WASHINGTON: Inflation in the eurozone has hit its highest level since 2014, but economists remain convinced the European Central Bank will unleash another round of monetary stimulus in March.
Headline inflation across the single currency area rose in the year to January to 0.4 per cent from 0.2 per cent the previous month, according to Eurostat, the European Commission’s statistics bureau. The core measure of inflation, which strips out more volatile price changes for goods such as food and oil, rose from 0.9 per cent to 1.1 per cent.
While headline inflation has not been as high since October 2014, it remains well below the ECB’s target of just below 2 per cent. Price pressures will almost certainly become more subdued in the months ahead as the latest slump in oil costs are factored into the index.
The ECB looks set to react to the fall in oil prices and the China-led slowdown in emerging markets after the central bank’s president Mario Draghi said his policymakers would “review and possibly reconsider” their policy stance at their next policy vote, held in early March.
The Bank of Japan’s decision earlier on Friday to follow the ECB’s lead into negative territory and cut a key interest rate to minus 0.1 per cent has raised the prospect of more action from officials in Frankfurt.

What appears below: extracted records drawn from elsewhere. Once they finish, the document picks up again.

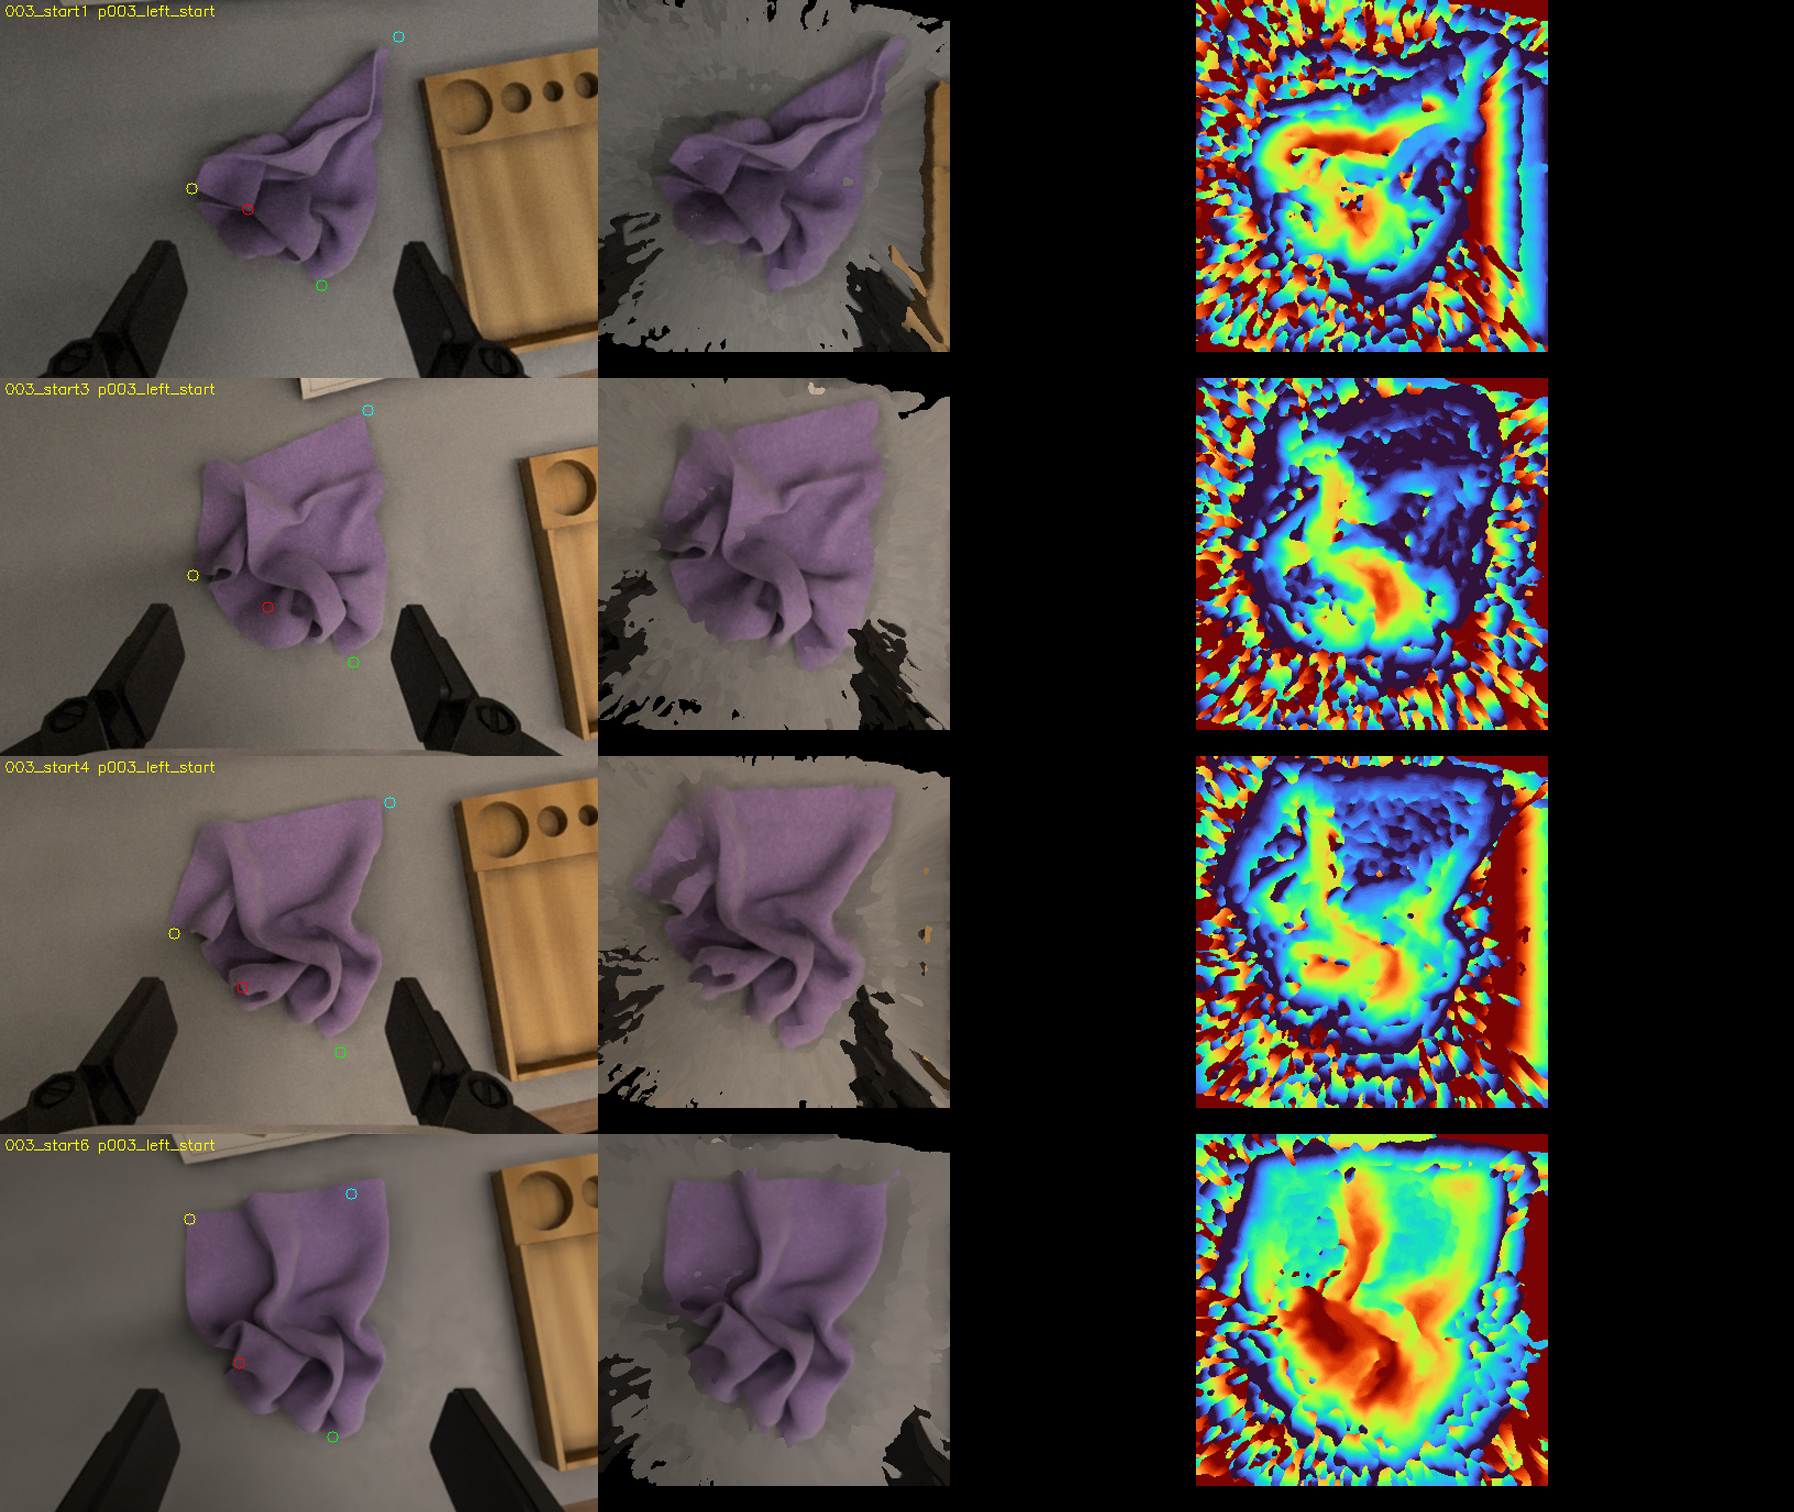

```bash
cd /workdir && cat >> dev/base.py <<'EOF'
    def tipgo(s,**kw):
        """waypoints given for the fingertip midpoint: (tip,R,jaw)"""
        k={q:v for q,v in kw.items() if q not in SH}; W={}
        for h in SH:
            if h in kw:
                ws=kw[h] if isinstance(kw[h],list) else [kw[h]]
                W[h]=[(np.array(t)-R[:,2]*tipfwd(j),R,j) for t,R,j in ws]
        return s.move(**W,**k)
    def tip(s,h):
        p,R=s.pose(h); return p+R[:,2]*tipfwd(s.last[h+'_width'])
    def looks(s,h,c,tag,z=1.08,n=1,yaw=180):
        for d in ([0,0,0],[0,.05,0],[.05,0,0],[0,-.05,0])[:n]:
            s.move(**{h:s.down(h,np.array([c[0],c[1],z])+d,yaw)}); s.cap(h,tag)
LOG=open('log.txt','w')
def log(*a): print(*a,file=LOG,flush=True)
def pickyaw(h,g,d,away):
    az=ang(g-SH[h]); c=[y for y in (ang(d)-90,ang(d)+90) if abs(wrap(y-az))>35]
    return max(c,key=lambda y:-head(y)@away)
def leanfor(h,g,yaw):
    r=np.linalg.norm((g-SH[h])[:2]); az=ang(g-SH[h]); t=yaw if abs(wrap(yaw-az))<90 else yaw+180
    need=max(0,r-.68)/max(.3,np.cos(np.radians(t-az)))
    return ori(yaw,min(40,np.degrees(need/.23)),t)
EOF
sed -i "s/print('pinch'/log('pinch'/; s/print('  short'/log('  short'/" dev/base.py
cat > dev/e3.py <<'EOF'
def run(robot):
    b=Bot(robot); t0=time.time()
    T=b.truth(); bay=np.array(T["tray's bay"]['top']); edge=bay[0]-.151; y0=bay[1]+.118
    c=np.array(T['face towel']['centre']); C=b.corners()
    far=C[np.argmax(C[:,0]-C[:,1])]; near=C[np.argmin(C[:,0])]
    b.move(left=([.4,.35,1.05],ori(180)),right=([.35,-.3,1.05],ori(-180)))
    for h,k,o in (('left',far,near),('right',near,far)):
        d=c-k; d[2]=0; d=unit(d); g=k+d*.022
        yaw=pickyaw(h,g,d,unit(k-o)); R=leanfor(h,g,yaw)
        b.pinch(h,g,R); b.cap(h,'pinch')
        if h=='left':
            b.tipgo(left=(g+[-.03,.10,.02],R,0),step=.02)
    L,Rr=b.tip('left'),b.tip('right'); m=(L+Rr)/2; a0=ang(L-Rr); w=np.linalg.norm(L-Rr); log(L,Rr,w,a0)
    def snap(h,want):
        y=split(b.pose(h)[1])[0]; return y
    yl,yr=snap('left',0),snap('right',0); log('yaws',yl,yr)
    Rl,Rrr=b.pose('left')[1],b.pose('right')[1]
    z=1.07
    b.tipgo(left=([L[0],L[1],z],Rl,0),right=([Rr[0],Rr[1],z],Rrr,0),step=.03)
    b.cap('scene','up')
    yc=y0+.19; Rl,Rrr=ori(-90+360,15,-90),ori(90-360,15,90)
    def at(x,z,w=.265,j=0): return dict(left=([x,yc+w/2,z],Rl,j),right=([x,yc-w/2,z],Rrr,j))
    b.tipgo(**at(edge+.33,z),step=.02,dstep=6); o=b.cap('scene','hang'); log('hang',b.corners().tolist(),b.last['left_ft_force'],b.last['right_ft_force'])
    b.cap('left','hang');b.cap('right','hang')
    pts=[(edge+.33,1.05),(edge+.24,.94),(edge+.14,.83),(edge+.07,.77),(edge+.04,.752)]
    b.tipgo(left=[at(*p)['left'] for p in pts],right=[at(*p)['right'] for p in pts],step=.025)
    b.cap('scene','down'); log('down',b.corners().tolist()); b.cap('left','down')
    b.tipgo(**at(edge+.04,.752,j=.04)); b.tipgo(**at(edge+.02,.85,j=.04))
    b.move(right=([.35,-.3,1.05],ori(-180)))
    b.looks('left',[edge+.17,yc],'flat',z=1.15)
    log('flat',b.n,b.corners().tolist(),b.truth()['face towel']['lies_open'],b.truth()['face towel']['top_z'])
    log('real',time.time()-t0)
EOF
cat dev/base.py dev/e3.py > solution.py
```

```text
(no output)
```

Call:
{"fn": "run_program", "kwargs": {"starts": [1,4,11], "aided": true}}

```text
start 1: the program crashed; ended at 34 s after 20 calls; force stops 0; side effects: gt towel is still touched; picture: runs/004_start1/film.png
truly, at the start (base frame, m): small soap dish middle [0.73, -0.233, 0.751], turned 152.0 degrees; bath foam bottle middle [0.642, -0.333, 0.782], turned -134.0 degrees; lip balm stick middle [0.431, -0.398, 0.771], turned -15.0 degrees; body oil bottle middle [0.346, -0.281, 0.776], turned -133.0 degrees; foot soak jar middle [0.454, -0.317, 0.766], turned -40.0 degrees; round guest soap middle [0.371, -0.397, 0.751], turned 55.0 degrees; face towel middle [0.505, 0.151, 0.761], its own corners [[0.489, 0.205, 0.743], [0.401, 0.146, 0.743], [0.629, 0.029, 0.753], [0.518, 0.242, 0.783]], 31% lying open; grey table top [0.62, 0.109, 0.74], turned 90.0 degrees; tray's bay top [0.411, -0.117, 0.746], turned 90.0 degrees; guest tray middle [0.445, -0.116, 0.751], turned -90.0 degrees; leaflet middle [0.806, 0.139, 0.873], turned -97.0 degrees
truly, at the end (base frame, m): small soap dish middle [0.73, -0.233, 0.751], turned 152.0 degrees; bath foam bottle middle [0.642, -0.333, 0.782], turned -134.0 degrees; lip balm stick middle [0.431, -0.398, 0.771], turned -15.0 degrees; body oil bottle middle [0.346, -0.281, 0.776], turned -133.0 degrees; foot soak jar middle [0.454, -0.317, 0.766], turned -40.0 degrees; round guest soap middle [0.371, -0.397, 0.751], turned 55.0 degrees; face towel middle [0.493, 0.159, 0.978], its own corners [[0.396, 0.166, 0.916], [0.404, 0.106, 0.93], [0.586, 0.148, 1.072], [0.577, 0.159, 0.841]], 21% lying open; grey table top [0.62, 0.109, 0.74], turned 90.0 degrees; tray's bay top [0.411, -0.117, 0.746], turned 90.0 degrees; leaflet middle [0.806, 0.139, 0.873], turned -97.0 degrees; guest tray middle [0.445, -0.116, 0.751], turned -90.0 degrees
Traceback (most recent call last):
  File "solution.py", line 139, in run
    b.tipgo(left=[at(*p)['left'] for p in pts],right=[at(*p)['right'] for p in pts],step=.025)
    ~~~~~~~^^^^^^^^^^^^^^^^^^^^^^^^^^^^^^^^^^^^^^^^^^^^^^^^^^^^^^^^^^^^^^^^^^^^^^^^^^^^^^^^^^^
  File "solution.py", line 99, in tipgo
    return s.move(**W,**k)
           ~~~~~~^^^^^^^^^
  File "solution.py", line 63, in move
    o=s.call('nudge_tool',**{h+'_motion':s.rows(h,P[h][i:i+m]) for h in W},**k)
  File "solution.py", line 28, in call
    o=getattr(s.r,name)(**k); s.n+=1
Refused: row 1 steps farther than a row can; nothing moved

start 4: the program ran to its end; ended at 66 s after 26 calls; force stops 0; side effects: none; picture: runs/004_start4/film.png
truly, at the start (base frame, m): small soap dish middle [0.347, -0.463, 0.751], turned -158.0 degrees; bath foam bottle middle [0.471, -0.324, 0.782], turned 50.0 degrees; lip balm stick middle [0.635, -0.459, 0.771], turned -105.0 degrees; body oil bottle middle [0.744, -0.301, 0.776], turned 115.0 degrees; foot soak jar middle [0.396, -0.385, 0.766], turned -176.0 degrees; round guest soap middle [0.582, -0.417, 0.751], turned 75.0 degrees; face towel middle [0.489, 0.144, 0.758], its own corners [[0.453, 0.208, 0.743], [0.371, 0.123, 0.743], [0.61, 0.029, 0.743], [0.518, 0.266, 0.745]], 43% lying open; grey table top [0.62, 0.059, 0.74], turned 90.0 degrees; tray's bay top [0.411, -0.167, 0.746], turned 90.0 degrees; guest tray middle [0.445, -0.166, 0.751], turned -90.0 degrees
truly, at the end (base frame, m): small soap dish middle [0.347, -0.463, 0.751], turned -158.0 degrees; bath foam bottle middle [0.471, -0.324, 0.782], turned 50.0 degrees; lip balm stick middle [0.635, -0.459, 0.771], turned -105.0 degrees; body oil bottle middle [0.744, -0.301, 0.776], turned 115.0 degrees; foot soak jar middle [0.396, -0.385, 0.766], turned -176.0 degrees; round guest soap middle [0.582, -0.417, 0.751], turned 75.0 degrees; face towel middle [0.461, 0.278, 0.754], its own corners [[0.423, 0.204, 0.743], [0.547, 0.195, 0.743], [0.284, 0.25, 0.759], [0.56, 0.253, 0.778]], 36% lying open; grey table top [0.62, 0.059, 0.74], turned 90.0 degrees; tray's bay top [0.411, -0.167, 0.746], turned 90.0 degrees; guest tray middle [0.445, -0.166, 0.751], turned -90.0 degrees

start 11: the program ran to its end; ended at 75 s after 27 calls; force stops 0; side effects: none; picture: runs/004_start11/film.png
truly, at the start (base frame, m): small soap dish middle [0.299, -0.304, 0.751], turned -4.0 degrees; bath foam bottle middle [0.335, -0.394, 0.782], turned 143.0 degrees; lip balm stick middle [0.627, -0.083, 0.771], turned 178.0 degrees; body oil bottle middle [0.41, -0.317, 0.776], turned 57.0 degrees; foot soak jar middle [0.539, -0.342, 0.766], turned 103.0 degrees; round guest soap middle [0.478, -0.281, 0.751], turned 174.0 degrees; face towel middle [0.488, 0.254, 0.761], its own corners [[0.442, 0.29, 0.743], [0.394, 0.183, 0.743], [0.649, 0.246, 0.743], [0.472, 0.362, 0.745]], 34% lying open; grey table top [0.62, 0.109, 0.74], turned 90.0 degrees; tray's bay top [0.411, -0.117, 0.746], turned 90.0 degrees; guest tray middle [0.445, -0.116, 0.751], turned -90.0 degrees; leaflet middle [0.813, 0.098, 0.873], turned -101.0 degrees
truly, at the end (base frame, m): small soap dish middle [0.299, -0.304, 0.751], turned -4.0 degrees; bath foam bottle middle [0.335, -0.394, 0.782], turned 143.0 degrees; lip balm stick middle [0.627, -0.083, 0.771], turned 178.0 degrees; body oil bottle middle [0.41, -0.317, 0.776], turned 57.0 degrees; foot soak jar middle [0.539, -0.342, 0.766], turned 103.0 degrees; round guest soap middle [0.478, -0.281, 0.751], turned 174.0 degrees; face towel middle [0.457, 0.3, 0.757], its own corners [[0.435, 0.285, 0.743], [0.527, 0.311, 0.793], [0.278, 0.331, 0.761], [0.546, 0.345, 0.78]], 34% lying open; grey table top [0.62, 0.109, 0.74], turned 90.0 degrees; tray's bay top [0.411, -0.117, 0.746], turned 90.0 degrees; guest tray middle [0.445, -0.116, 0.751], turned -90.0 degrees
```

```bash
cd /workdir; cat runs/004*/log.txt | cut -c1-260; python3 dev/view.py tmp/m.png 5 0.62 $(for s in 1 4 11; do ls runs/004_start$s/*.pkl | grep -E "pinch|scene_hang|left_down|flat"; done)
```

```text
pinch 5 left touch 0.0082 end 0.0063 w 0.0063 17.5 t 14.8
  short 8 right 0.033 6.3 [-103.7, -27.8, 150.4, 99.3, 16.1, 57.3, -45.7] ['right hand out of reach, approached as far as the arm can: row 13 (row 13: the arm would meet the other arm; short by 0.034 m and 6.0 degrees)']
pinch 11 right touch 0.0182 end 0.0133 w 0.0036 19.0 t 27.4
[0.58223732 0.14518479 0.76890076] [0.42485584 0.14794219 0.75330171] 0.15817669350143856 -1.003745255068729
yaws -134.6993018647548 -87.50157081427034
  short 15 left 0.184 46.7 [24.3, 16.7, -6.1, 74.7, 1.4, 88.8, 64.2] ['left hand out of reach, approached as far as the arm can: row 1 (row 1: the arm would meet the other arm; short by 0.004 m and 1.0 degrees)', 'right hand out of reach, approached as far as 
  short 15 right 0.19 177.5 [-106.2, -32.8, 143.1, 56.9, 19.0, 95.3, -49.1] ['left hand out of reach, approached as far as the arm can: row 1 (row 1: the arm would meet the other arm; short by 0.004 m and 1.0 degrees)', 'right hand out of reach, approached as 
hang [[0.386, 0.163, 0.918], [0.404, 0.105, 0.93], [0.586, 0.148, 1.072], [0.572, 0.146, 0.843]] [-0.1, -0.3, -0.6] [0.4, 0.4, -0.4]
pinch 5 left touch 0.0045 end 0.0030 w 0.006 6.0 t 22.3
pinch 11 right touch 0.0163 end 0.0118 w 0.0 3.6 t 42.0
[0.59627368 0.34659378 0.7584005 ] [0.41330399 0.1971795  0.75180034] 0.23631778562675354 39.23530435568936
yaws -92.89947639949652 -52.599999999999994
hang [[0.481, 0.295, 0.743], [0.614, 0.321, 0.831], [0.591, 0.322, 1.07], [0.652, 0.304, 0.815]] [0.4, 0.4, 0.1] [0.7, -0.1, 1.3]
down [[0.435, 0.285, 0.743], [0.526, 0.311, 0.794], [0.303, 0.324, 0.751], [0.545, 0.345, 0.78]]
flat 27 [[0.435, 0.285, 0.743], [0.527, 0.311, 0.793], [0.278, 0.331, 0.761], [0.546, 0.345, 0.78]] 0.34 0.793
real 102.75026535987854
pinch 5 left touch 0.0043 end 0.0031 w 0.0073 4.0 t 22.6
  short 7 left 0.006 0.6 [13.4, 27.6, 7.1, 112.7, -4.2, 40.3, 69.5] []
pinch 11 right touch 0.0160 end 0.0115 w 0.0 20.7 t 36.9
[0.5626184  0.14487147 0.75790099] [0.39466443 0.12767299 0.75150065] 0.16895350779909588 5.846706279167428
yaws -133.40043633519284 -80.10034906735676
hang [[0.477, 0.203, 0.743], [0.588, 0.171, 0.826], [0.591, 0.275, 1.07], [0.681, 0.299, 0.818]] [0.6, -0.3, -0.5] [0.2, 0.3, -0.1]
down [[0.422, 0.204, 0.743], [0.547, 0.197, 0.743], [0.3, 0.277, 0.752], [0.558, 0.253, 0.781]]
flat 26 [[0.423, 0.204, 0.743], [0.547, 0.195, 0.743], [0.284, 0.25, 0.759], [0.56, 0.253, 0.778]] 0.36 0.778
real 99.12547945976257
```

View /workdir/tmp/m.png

“The ‘currency wars’ may have entered a new phase. The Bank of Japan’s announcement of a negative interest rate, with its communication today leaving the proverbial door open for further reductions, has seen the yen fall sharply,” said Ken Wattret, economist at BNP Paribas. “The exchange rate implications for the eurozone of the BoJ’s actions increase the already high likelihood of a further deposit rate cut by the ECB in March and will add to speculation of a bigger than 10 basis point cut.”
The ECB became the first major central bank to enter negative territory and has since cut its deposit rate to minus 0.3 per cent. The shift below the zero bound is widely credited with weakening the euro and improving conditions for the region’s exporters.